Lastly, we would like to suggest that the PCPO team formally recognize the people involved in the project through a Certificate of Participation or Completion.

In addition, we would recommend that the PCPO and/or the Policy Community Co-Champions communicate with the lead ethnographers’ respective director general and assistant deputy-minister to thank them for allowing Steve and Véronique to get involved in the project.  

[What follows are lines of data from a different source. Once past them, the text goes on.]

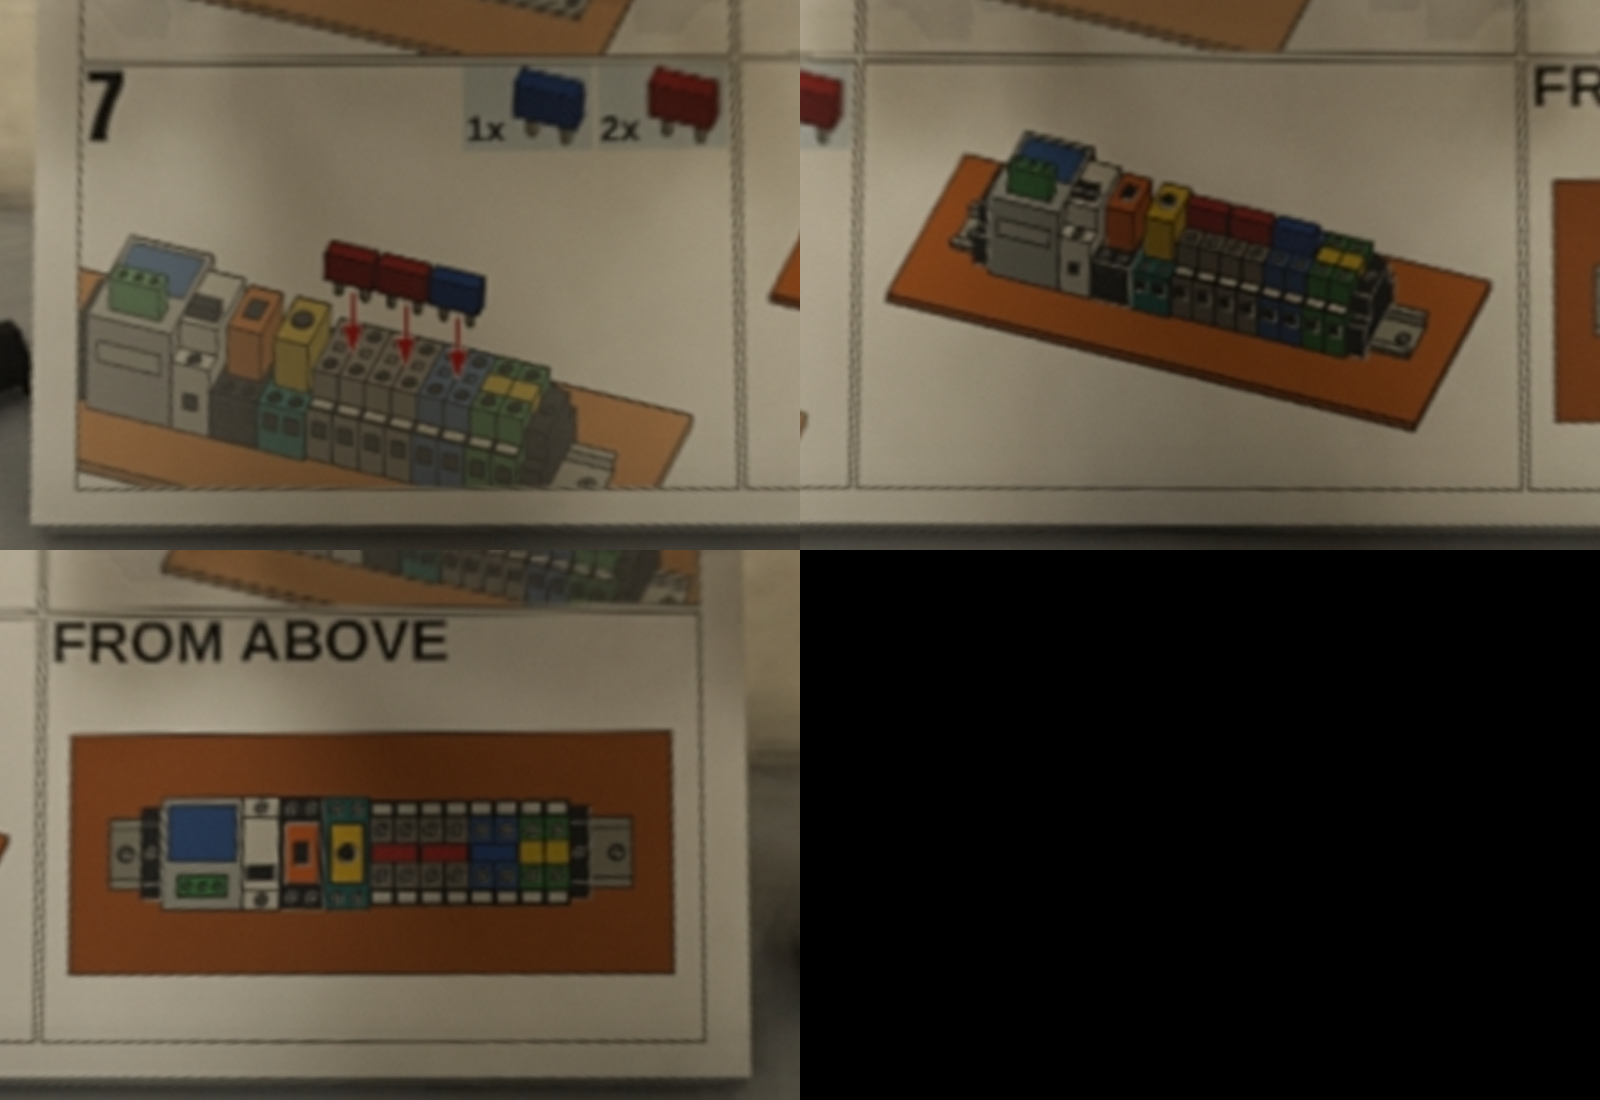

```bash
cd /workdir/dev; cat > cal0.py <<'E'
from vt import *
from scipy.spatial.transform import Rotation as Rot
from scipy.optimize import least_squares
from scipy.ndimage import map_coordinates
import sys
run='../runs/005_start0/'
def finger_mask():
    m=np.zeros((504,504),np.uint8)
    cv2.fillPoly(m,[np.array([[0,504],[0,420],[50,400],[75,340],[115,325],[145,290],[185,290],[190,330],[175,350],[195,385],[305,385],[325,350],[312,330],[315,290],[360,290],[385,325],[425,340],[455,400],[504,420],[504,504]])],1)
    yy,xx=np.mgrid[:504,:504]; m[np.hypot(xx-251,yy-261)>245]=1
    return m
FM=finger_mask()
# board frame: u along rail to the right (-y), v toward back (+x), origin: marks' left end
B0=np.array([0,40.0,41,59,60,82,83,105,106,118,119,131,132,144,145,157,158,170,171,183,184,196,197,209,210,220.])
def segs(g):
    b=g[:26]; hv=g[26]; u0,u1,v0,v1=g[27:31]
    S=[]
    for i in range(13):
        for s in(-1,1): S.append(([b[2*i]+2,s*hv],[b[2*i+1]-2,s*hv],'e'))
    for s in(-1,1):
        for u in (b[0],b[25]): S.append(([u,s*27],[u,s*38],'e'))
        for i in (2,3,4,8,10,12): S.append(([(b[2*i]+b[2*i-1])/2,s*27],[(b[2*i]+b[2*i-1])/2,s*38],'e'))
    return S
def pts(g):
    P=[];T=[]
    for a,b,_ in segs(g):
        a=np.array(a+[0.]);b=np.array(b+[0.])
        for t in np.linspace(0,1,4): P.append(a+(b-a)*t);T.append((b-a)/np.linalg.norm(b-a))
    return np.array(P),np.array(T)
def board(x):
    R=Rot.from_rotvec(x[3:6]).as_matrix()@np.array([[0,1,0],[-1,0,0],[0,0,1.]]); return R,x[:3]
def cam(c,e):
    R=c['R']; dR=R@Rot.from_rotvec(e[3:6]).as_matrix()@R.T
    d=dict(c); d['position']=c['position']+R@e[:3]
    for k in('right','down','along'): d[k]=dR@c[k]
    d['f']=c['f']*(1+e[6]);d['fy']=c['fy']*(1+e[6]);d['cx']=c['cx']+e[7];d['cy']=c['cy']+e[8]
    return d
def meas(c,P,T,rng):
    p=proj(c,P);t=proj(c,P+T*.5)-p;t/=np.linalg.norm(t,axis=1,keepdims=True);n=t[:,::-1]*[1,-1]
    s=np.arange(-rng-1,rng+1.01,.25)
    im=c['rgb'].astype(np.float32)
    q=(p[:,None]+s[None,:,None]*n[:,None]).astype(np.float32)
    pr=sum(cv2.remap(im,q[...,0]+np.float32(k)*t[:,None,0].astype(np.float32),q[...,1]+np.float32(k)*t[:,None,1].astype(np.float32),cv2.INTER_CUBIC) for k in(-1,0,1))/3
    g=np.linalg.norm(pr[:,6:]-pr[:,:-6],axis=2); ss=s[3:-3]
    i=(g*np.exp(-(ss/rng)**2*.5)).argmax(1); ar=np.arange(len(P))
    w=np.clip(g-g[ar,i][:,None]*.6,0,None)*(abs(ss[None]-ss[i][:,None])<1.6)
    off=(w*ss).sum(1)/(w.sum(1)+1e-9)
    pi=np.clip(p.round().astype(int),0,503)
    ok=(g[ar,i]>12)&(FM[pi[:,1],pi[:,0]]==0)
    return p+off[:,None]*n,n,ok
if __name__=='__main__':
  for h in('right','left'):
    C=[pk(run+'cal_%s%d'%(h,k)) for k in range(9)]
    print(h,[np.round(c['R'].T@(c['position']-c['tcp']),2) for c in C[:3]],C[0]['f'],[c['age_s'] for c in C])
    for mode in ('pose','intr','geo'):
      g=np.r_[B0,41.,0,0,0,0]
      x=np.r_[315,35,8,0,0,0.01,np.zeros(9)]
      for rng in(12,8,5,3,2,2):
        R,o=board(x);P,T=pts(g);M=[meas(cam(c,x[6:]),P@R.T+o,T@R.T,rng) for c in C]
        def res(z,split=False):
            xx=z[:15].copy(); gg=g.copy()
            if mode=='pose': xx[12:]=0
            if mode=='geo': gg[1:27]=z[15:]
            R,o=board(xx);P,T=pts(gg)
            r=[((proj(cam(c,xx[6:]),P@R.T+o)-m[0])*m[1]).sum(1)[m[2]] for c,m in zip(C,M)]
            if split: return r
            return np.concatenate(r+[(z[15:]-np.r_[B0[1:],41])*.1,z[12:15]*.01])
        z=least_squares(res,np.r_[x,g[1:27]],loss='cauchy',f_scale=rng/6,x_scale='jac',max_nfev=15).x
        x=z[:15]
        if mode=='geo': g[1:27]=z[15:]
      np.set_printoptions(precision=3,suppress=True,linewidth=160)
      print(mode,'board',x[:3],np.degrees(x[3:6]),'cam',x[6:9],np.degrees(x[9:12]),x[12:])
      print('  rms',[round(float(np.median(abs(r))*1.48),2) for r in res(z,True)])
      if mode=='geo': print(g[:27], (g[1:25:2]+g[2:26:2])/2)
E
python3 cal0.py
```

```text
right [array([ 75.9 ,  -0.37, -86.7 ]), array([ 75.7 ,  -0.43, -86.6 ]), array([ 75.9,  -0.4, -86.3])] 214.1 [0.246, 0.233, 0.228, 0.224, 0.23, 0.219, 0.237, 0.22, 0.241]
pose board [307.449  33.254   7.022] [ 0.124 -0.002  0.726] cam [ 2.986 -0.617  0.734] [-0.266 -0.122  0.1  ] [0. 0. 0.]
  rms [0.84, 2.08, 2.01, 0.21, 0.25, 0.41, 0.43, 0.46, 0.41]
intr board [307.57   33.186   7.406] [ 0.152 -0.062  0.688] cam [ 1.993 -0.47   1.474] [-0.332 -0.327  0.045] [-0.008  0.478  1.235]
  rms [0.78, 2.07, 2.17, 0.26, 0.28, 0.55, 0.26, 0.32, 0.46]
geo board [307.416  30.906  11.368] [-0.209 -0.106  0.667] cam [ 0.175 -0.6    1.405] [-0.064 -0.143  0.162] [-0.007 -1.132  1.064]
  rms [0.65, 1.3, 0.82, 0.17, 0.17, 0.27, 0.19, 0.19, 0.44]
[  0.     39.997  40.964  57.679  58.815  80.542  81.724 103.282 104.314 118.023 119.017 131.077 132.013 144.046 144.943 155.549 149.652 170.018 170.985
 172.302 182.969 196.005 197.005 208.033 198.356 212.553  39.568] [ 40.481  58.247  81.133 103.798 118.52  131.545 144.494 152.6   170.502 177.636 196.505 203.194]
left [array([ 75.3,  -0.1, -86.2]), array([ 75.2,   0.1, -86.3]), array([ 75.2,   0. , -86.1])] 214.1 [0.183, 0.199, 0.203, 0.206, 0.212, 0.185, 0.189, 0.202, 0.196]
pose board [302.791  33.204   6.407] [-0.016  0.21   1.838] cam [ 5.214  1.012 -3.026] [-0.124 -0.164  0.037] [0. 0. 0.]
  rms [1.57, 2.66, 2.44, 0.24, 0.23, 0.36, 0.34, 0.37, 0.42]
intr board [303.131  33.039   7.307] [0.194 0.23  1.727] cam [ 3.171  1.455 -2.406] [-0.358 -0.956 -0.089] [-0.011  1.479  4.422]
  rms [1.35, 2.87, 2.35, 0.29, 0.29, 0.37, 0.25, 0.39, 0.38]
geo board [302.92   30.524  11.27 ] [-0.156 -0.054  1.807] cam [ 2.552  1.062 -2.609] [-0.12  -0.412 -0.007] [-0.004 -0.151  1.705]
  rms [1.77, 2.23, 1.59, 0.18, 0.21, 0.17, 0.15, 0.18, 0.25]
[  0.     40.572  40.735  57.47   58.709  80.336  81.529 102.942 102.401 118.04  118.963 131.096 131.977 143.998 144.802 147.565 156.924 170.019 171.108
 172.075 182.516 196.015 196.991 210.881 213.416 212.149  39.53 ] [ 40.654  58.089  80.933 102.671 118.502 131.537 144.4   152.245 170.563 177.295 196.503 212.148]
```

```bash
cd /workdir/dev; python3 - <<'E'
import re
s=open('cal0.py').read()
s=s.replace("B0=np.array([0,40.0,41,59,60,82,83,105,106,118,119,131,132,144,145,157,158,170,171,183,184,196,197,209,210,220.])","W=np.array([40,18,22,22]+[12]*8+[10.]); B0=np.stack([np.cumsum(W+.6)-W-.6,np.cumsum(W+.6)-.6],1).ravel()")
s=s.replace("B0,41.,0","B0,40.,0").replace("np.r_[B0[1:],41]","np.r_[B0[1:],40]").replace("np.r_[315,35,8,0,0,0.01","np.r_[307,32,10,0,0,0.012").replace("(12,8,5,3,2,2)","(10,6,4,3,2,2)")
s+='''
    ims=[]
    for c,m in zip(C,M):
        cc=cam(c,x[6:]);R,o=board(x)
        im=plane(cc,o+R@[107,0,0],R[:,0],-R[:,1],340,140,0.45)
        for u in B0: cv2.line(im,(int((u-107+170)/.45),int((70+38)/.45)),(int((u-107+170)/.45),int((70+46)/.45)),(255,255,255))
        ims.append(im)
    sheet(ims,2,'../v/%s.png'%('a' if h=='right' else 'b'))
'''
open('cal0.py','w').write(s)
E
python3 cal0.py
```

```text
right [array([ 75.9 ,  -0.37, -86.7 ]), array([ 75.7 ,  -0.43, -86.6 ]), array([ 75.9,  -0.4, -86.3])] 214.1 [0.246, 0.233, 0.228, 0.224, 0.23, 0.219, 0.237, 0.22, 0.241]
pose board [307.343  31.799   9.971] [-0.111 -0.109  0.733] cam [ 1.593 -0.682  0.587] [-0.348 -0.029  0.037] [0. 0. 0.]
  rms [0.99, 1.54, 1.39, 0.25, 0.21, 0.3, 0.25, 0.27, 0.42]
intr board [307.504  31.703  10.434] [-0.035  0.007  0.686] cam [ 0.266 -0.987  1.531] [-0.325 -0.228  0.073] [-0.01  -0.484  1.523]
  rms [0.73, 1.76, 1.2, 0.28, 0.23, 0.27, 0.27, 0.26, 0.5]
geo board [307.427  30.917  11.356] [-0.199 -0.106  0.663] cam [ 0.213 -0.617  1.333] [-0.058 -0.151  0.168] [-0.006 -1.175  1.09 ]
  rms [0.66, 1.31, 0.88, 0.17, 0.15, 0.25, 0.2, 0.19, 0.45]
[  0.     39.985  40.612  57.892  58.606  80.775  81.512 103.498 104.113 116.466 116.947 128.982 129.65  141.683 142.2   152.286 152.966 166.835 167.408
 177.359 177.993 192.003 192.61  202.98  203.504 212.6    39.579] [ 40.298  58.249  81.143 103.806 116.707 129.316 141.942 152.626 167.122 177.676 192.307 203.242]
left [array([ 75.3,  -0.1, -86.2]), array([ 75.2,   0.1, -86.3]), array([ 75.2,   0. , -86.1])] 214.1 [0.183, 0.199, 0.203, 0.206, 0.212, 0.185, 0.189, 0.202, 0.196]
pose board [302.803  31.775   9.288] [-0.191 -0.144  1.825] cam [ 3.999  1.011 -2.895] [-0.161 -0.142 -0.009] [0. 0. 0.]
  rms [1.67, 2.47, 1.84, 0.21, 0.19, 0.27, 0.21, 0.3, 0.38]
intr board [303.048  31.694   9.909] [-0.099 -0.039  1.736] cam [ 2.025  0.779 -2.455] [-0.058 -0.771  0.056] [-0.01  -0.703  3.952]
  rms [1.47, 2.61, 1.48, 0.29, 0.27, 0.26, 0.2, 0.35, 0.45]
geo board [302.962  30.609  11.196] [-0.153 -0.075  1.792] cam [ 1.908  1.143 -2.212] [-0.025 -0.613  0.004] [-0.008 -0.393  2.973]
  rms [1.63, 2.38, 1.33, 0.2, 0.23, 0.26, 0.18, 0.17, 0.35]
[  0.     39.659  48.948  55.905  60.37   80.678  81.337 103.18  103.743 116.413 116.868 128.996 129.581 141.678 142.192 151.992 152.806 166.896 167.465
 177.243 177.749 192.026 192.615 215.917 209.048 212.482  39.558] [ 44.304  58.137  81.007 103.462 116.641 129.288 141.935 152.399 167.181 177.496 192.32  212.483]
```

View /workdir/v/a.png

3) Clarify communication and leadership structure

Ideated by the PCPO team, the content of the ethnography project was designed by the lead ethnographers, Steve and Véronique. This process of co-creation was overall successful, but could be improved by:

a. Clarifying the channels of communication

At the beginning of the project, and especially from the moment the call for participants went out until the first training session, communications were all led by the PCPO team, which resulted in several back and forth between applicants and us, and sometimes delay in responding. Making the lead ethnographers the main points of contact with the applicants/participants from that early stage would have facilitated the process and eased the burden on the PCPO team.

b. Establishing leadership

The ethnography project was framed as an experimentation and process of co-creation between PCPO and the lead ethnographers. Maybe due to the fact that we were recruited shortly before the project took off and that we were designing and refining it as we went, at times it felt like there were many cooks in the kitchen. Consideration could be given to clarify the roles and responsibilities of each participants from the onset.